Namun, statistik tetaplah statistik. Kondisi di lapangan jauh berbeda. Saya tak bermaksud menafikan angka yang dilansir oleh badan sehebat BPS itu, tetapi ada fenomena yang menurut saya sangat luar biasa, yaitu sebanyak apapun jumlah penurunan orang miskin di Aceh, tetap saja orang-orang yang menyandang predikat miskin adalah mereka yang telah hidup miskin puluhan tahun. Bahkan sudah mewarisi kemiskinan itu ke beberapa generasi, sebagaimana saya sebutkan di atas. Kalau demikian adanya, di mana letaknya penurunan angka kemiskinan, toh penduduk miskin di Aceh hanya orang-orang itu saja?
Kalaulah boleh jujur --sebab menjadi orang jujur di Aceh banyak tantangannya-- selama ini tidak ada perbaikan taraf hidup rakyat di Aceh secara masif. Yang berbeda adalah tidak ada lagi salak senapan yang bersahut-sahutan, sebagai pertanda bahwa RI dan GAM sedang bertempur. Akan tetapi, bila melihat kondisi ekonomi rakyat, tidak ada yang berubah, baik di masa perang maupun di saat damai. Kalau tidak percaya, silahkan telisik ke tengah-tengah masyarakat. Berapa harga gabah mereka hari ini? Berapa harga pinang, kelapa, kangkung, jagung, kacang dan lain-lain hasil penen mereka hari ini? Cukupkah harga dua goni gabah siap jual untuk bertahan hidup selama sebulan? Artinya, kondisi keuangan rakyat Aceh saat ini tidak stabil. Pendapatan selalu lebih kecil dengan pengeluaran. Berbagai cara hemat yang pernah dituliskan di berbagai buku telah dipelajari, namun tetap tidak membantu. Apakah Pemerintah Aceh melihat ini? Saya belum bisa mengukur kinerja Zaini-Muzakir selama setahun ini, namun bukan berarti tidak bisa dinilai sama sekali. Sekali lagi, kalau boleh jujur, program pembangunan yang dijalankan belum menjawab persoalan rakyat. Pembangunan yang dilakukan selama ini, lebih banyak pro kepada kepentingan perorangan dan kelompok, sedangkan masalah rakyat berupa kemandekan ekonomi, belum mampu dijawab.

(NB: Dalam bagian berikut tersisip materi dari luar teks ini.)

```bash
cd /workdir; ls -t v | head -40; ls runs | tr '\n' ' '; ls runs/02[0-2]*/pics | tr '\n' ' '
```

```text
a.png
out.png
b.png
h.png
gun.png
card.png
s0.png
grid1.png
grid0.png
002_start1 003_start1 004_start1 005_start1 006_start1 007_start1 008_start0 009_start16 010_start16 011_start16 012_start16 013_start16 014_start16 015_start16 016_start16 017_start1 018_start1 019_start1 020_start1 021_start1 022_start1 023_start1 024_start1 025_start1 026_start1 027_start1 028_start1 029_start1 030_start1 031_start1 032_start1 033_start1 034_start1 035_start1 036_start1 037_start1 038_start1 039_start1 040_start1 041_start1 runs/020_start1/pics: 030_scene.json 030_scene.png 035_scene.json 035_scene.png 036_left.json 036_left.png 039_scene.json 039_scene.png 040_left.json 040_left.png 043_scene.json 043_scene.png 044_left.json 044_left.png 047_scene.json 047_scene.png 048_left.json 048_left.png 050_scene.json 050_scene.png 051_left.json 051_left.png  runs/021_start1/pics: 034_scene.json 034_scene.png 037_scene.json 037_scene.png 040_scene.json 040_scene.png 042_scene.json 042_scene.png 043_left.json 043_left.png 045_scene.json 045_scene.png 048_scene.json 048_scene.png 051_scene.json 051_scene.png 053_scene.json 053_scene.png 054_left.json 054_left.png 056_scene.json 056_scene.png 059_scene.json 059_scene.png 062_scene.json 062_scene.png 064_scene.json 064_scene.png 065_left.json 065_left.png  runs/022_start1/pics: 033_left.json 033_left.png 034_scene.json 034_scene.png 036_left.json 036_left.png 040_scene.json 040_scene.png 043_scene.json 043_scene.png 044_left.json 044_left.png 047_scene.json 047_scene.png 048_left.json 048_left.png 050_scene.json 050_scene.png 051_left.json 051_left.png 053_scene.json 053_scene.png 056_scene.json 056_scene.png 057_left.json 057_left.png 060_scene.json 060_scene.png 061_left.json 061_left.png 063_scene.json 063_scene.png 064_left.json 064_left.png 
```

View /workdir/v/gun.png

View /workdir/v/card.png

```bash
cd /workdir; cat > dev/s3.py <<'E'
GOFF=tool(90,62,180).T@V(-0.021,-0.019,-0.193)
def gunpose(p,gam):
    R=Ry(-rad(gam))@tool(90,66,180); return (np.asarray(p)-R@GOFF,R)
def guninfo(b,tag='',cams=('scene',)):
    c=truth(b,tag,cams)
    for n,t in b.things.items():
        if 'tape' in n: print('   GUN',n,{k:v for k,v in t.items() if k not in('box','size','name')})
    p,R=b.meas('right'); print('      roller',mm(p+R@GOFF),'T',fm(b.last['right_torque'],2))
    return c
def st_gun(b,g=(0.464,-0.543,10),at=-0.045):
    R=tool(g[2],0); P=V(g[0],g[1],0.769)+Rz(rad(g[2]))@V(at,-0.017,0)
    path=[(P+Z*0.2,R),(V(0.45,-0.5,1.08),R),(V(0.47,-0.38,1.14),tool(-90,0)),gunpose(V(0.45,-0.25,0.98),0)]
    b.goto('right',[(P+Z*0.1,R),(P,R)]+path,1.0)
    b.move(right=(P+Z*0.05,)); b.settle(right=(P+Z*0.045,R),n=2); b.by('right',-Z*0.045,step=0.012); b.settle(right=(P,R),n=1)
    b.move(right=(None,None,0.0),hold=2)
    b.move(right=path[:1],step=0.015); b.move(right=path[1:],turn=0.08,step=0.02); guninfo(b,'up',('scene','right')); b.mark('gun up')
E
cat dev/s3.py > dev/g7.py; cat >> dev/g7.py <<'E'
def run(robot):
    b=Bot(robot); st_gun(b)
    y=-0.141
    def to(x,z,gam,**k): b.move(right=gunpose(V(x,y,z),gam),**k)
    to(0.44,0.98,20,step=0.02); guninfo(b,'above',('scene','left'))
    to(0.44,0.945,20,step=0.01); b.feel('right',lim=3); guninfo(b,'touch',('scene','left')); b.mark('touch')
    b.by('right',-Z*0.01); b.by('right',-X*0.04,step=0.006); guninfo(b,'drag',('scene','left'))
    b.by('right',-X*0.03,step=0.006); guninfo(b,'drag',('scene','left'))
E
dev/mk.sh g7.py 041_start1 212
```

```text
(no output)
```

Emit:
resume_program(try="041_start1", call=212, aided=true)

Pemerintah memang punya visi, namun visi itu hanya berjangka pendek, dan hanya fokus pada pemberdayaan kelompok, belum kepada rakyat secara keseluruhan. Benar bahwa di pemerintahan Aceh sekarang ini, terdapat banyak staf/tenaga ahli, termasuk dari kampus, yang seharusnya membuat Aceh lebih baik. Namun orang-orang ahli ini sering juga hanya ahli memikirkan apa yang dapat dikeruk dari keahliannya itu untuk kepentingan diri sendiri. Karena itu, meskipun ada yang salah dalam perencanaan dan penyimpangan dalam implementasi proyek-proyek pembangunan, para staf ahli atau tenaga ahli tersebut, akan diam seribu bahasa. Jika bicara, periuk nasi mereka akan terganggu.  
Aceh miskin karena rezim masa lalu? Bisa jadi benar, namun rezim yang sekarang juga tak bisa lepas tangan. Mencuatnya berbagai persoalan seputar dana hibah atau dana bantuan sosial (bansos), kentara sekali pada rezim baru ini. Dana itu triliunan jumlahnya, namun pemerintah miskin visi dan tak becus secara misi dalam tata kelola dana itu. Pemerintah lebih mendorong keinginan, bukan kebutuhan, lebih bersifat proyek mercusuar dibanding pengentasan kemiskinan. Bahkan, dana itu sering untuk melayani kepentingan kelompok dibanding keseluruhan rakyat Aceh.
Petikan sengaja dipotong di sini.